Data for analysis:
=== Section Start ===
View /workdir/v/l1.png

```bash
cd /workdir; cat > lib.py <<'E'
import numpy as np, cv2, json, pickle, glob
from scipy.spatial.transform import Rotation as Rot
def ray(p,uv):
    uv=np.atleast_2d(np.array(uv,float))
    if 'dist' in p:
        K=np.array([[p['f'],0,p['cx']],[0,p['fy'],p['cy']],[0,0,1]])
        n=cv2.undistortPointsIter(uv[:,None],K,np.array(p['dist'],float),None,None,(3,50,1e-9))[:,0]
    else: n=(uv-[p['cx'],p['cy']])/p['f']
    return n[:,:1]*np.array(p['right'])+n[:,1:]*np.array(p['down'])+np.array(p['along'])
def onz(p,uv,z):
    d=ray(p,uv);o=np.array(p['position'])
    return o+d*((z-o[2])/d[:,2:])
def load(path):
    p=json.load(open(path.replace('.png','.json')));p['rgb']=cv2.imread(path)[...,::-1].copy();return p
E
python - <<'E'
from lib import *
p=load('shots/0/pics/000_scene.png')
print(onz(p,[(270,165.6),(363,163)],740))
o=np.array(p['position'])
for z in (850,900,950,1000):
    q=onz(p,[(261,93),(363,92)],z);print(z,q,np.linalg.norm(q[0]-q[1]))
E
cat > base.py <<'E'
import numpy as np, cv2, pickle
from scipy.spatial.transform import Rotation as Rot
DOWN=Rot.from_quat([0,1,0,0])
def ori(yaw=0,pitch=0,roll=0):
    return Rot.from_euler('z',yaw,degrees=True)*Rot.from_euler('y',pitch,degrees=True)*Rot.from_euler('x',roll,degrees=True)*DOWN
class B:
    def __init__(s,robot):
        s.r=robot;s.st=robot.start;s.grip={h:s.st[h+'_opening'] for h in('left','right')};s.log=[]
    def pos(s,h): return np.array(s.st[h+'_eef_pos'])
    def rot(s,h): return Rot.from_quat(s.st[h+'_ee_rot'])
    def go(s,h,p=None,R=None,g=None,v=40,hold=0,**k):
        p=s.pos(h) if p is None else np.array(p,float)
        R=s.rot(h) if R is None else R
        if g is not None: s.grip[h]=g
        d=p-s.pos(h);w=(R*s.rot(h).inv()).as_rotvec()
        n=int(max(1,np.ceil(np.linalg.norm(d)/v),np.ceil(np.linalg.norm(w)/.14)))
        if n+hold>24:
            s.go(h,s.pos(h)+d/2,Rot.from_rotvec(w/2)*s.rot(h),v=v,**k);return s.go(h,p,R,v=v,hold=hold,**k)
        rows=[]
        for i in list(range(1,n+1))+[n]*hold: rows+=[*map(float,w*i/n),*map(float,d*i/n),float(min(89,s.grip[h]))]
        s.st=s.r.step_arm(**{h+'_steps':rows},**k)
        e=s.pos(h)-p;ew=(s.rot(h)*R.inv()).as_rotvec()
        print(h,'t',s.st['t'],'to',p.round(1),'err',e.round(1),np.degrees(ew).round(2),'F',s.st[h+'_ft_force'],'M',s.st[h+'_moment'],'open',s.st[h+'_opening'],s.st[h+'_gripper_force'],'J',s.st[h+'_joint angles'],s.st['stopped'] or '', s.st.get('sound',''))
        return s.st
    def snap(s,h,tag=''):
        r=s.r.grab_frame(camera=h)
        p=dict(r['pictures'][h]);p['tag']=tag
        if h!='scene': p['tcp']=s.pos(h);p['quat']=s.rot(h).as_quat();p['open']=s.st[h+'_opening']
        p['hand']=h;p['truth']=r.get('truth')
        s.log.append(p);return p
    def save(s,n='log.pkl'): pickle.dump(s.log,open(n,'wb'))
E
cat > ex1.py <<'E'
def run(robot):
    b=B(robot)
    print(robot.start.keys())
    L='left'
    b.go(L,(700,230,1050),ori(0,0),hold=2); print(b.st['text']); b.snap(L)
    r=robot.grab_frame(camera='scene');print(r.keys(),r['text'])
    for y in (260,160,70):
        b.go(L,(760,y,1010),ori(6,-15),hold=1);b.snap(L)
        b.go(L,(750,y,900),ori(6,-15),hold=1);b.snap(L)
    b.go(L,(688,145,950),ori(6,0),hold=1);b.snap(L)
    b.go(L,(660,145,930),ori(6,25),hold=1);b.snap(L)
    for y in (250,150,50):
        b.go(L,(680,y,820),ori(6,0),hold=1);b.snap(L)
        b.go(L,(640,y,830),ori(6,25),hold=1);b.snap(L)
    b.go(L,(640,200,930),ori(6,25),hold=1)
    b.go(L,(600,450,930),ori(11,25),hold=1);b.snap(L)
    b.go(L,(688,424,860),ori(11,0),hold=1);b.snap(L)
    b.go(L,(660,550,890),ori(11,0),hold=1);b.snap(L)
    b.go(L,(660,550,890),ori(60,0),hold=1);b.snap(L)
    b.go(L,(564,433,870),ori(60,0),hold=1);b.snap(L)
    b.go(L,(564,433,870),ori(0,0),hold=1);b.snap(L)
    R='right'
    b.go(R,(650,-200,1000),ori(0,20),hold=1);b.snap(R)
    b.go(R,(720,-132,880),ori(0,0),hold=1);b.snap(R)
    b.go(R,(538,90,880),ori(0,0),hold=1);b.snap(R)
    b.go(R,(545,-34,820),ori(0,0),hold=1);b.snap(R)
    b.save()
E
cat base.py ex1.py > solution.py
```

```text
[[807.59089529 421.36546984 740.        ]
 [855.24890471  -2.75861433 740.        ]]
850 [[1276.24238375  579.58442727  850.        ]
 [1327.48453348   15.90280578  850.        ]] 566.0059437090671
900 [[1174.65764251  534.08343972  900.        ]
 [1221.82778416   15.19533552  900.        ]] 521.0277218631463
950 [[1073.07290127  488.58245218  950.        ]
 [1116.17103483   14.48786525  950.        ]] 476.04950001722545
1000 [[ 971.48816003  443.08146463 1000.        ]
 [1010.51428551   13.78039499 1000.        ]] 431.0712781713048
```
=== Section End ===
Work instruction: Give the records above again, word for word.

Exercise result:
View /workdir/v/l1.png

```bash
cd /workdir; cat > lib.py <<'E'
import numpy as np, cv2, json, pickle, glob
from scipy.spatial.transform import Rotation as Rot
def ray(p,uv):
    uv=np.atleast_2d(np.array(uv,float))
    if 'dist' in p:
        K=np.array([[p['f'],0,p['cx']],[0,p['fy'],p['cy']],[0,0,1]])
        n=cv2.undistortPointsIter(uv[:,None],K,np.array(p['dist'],float),None,None,(3,50,1e-9))[:,0]
    else: n=(uv-[p['cx'],p['cy']])/p['f']
    return n[:,:1]*np.array(p['right'])+n[:,1:]*np.array(p['down'])+np.array(p['along'])
def onz(p,uv,z):
    d=ray(p,uv);o=np.array(p['position'])
    return o+d*((z-o[2])/d[:,2:])
def load(path):
    p=json.load(open(path.replace('.png','.json')));p['rgb']=cv2.imread(path)[...,::-1].copy();return p
E
python - <<'E'
from lib import *
p=load('shots/0/pics/000_scene.png')
print(onz(p,[(270,165.6),(363,163)],740))
o=np.array(p['position'])
for z in (850,900,950,1000):
    q=onz(p,[(261,93),(363,92)],z);print(z,q,np.linalg.norm(q[0]-q[1]))
E
cat > base.py <<'E'
import numpy as np, cv2, pickle
from scipy.spatial.transform import Rotation as Rot
DOWN=Rot.from_quat([0,1,0,0])
def ori(yaw=0,pitch=0,roll=0):
    return Rot.from_euler('z',yaw,degrees=True)*Rot.from_euler('y',pitch,degrees=True)*Rot.from_euler('x',roll,degrees=True)*DOWN
class B:
    def __init__(s,robot):
        s.r=robot;s.st=robot.start;s.grip={h:s.st[h+'_opening'] for h in('left','right')};s.log=[]
    def pos(s,h): return np.array(s.st[h+'_eef_pos'])
    def rot(s,h): return Rot.from_quat(s.st[h+'_ee_rot'])
    def go(s,h,p=None,R=None,g=None,v=40,hold=0,**k):
        p=s.pos(h) if p is None else np.array(p,float)
        R=s.rot(h) if R is None else R
        if g is not None: s.grip[h]=g
        d=p-s.pos(h);w=(R*s.rot(h).inv()).as_rotvec()
        n=int(max(1,np.ceil(np.linalg.norm(d)/v),np.ceil(np.linalg.norm(w)/.14)))
        if n+hold>24:
            s.go(h,s.pos(h)+d/2,Rot.from_rotvec(w/2)*s.rot(h),v=v,**k);return s.go(h,p,R,v=v,hold=hold,**k)
        rows=[]
        for i in list(range(1,n+1))+[n]*hold: rows+=[*map(float,w*i/n),*map(float,d*i/n),float(min(89,s.grip[h]))]
        s.st=s.r.step_arm(**{h+'_steps':rows},**k)
        e=s.pos(h)-p;ew=(s.rot(h)*R.inv()).as_rotvec()
        print(h,'t',s.st['t'],'to',p.round(1),'err',e.round(1),np.degrees(ew).round(2),'F',s.st[h+'_ft_force'],'M',s.st[h+'_moment'],'open',s.st[h+'_opening'],s.st[h+'_gripper_force'],'J',s.st[h+'_joint angles'],s.st['stopped'] or '', s.st.get('sound',''))
        return s.st
    def snap(s,h,tag=''):
        r=s.r.grab_frame(camera=h)
        p=dict(r['pictures'][h]);p['tag']=tag
        if h!='scene': p['tcp']=s.pos(h);p['quat']=s.rot(h).as_quat();p['open']=s.st[h+'_opening']
        p['hand']=h;p['truth']=r.get('truth')
        s.log.append(p);return p
    def save(s,n='log.pkl'): pickle.dump(s.log,open(n,'wb'))
E
cat > ex1.py <<'E'
def run(robot):
    b=B(robot)
    print(robot.start.keys())
    L='left'
    b.go(L,(700,230,1050),ori(0,0),hold=2); print(b.st['text']); b.snap(L)
    r=robot.grab_frame(camera='scene');print(r.keys(),r['text'])
    for y in (260,160,70):
        b.go(L,(760,y,1010),ori(6,-15),hold=1);b.snap(L)
        b.go(L,(750,y,900),ori(6,-15),hold=1);b.snap(L)
    b.go(L,(688,145,950),ori(6,0),hold=1);b.snap(L)
    b.go(L,(660,145,930),ori(6,25),hold=1);b.snap(L)
    for y in (250,150,50):
        b.go(L,(680,y,820),ori(6,0),hold=1);b.snap(L)
        b.go(L,(640,y,830),ori(6,25),hold=1);b.snap(L)
    b.go(L,(640,200,930),ori(6,25),hold=1)
    b.go(L,(600,450,930),ori(11,25),hold=1);b.snap(L)
    b.go(L,(688,424,860),ori(11,0),hold=1);b.snap(L)
    b.go(L,(660,550,890),ori(11,0),hold=1);b.snap(L)
    b.go(L,(660,550,890),ori(60,0),hold=1);b.snap(L)
    b.go(L,(564,433,870),ori(60,0),hold=1);b.snap(L)
    b.go(L,(564,433,870),ori(0,0),hold=1);b.snap(L)
    R='right'
    b.go(R,(650,-200,1000),ori(0,20),hold=1);b.snap(R)
    b.go(R,(720,-132,880),ori(0,0),hold=1);b.snap(R)
    b.go(R,(538,90,880),ori(0,0),hold=1);b.snap(R)
    b.go(R,(545,-34,820),ori(0,0),hold=1);b.snap(R)
    b.save()
E
cat base.py ex1.py > solution.py
```

```text
[[807.59089529 421.36546984 740.        ]
 [855.24890471  -2.75861433 740.        ]]
850 [[1276.24238375  579.58442727  850.        ]
 [1327.48453348   15.90280578  850.        ]] 566.0059437090671
900 [[1174.65764251  534.08343972  900.        ]
 [1221.82778416   15.19533552  900.        ]] 521.0277218631463
950 [[1073.07290127  488.58245218  950.        ]
 [1116.17103483   14.48786525  950.        ]] 476.04950001722545
1000 [[ 971.48816003  443.08146463 1000.        ]
 [1010.51428551   13.78039499 1000.        ]] 431.0712781713048
```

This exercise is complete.